30 AUG – 15 SEP.2018


A solo exhibition by Negin Dastgheib

Soften is a solo exhibition by painter, Negin Dastgheib which explores ideas of aesthetic beauty alongside place and space. Aotearoa born, but with a strong connection to her Iranian heritage, Dastgheib’s body of work tells of places she has wondered, spent time, and felt - home. These works are of flora within Dastgheibs purlieu, painted from her previous years in Auckland and from her current locale; a studio in Lyttleton (a small coastal town not far from Christchurch).

Arriving with her work at an apt time, Dastgheib’s exhibition reminds us that these gusty days are coming to an end. Spring is afoot and soon we will be able, once again, to spend more time outdoors. This is an integral component to Dastgheib’s practice as she nurtures a somewhat insatiable passion for our natural world. Dastgheib feeds this passion, as well as her art practice, simultaneously, with walks in solitude, camera in hand. These walks have taken place in both Te Ika a Maui (the North Island) and Te Waipounamu (the South), capturing Dastgheib’s attention due to their vast differences. Born in Christchurch, Dastgheib found herself particularly aware of the lush and verdant nature of the north, which she visits to see family. This contrast inspired her to venture further in both locales where she would head out to notice, pause, spend time with and appreciate our environment.

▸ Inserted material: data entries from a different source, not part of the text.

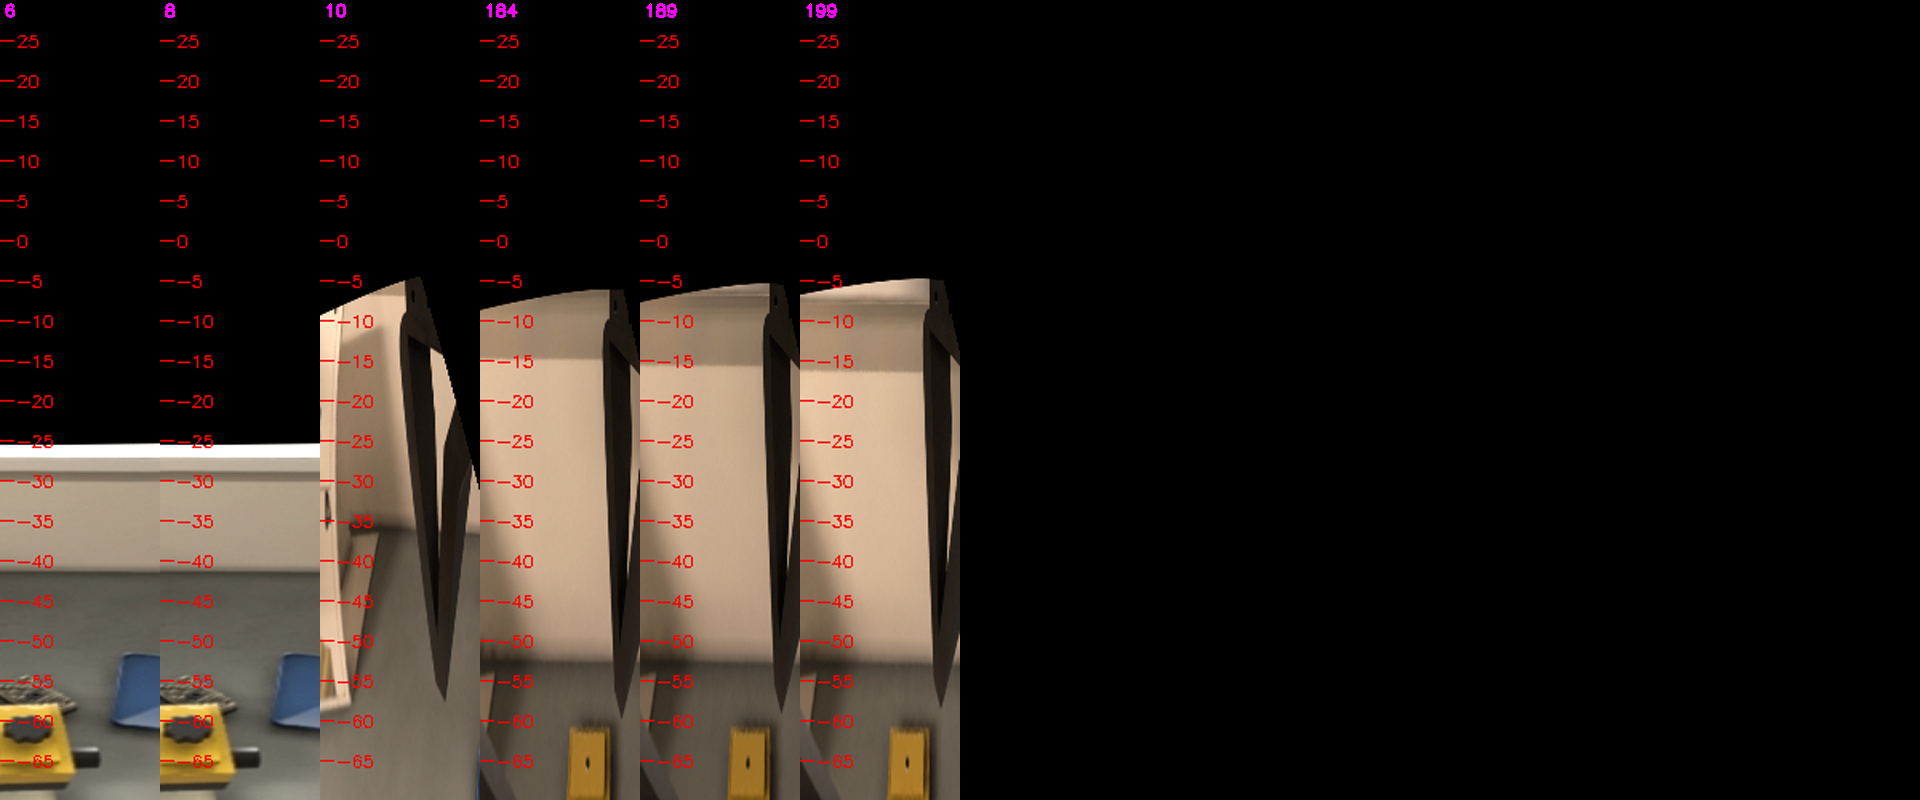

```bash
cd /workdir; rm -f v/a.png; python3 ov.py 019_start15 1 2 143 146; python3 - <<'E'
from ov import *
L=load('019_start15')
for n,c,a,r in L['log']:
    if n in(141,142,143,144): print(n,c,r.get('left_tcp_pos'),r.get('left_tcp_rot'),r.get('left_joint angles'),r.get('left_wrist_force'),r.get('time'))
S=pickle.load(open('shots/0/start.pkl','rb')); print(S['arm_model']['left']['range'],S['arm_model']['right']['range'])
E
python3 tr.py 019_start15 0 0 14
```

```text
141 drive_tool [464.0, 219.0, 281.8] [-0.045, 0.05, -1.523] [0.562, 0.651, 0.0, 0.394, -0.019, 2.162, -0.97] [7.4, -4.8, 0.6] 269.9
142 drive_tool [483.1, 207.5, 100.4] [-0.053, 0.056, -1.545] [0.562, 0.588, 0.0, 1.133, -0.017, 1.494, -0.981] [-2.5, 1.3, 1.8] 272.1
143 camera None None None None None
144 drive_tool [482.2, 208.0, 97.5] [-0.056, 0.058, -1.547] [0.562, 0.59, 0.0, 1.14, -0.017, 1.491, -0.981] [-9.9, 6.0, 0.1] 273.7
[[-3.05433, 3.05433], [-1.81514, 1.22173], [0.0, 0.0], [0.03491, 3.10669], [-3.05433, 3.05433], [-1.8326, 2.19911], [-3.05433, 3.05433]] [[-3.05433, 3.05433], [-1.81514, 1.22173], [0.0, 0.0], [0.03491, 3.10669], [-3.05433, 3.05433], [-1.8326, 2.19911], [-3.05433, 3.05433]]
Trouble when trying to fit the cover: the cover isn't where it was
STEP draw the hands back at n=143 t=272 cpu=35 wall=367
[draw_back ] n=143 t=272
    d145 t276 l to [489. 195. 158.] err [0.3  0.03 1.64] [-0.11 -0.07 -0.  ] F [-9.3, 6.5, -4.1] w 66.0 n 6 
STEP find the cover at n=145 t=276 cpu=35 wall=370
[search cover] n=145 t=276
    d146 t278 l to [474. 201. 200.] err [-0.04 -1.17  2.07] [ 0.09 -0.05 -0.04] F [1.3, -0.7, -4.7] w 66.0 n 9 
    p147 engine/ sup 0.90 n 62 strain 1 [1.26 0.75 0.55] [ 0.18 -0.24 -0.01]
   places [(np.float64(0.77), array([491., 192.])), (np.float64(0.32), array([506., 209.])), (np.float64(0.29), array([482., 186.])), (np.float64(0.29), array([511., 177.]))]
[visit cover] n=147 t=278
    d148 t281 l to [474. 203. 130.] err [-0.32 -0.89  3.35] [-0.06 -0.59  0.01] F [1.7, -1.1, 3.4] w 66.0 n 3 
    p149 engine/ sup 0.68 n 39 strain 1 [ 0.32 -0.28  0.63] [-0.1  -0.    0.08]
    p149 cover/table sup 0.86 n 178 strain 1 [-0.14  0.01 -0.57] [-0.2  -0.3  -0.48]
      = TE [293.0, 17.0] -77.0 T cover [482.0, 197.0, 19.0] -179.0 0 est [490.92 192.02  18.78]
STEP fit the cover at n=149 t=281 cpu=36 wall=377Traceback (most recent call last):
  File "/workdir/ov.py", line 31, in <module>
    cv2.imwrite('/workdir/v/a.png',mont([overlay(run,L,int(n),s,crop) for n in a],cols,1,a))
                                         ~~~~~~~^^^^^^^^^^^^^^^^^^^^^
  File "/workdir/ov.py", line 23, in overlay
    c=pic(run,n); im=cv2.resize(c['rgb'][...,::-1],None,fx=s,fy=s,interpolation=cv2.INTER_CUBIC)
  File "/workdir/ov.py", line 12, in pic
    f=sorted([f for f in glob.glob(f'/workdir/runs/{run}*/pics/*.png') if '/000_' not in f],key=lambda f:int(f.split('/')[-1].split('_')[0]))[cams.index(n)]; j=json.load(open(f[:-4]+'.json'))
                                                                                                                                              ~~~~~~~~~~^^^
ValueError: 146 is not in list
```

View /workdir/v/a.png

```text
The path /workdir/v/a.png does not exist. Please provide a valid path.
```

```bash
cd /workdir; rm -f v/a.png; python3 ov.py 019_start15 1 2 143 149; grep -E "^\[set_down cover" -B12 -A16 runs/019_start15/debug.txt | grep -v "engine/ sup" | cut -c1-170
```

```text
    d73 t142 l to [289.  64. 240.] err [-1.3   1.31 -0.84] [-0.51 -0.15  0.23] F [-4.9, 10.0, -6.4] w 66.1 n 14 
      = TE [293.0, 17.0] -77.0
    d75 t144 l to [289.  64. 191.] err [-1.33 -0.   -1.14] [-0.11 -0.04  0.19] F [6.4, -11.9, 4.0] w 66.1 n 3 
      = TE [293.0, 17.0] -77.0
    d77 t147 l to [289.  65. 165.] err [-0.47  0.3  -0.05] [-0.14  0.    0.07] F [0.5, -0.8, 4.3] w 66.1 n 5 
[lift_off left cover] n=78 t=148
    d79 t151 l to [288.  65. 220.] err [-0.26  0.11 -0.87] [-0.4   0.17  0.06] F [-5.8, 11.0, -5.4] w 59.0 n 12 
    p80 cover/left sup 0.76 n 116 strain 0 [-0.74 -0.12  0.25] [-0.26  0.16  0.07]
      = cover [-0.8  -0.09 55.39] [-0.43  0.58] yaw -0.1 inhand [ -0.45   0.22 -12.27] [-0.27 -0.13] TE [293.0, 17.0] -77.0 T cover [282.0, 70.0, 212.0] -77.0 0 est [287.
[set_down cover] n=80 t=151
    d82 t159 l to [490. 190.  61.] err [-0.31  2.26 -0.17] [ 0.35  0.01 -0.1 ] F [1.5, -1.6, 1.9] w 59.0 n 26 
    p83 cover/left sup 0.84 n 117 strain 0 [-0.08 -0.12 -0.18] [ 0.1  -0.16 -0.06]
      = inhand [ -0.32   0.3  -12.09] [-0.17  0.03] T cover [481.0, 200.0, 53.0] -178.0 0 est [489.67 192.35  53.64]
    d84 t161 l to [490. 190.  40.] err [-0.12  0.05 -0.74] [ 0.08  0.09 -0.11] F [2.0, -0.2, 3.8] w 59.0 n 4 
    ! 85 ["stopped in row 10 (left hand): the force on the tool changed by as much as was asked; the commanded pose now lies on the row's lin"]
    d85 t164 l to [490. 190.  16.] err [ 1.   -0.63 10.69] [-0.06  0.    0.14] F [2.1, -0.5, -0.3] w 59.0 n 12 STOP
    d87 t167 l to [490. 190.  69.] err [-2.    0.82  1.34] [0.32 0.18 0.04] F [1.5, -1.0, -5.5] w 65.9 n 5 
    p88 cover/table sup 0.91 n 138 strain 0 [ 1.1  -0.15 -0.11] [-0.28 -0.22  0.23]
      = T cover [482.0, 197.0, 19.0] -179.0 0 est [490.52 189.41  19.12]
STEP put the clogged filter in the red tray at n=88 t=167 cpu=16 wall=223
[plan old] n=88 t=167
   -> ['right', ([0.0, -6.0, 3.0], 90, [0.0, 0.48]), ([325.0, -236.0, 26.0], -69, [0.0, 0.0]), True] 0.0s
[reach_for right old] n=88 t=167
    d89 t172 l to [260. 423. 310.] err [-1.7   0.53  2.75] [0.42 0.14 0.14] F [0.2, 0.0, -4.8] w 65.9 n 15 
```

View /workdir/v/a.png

Framing the plant(s) through her lens, Dastgheib discerningly shoots the images from which she paints. These images are often heavily cropped versions of a plant which appeal due to their unique form. Dastgheib then paints from the digital image, without a hard copy, before discarding the image to focus solely on the form of the work (rather than details or identifiers of the species). Simultaneously, Dastgheib selects her palette for the work by applying one colour before deciding on the next. This often includes a bold colour for under the work, followed by a complimentary colour atop that. With her loose, somewhat-thin painterly style, Dastgheib leaves small slits of underpainting bordering the plants extremities.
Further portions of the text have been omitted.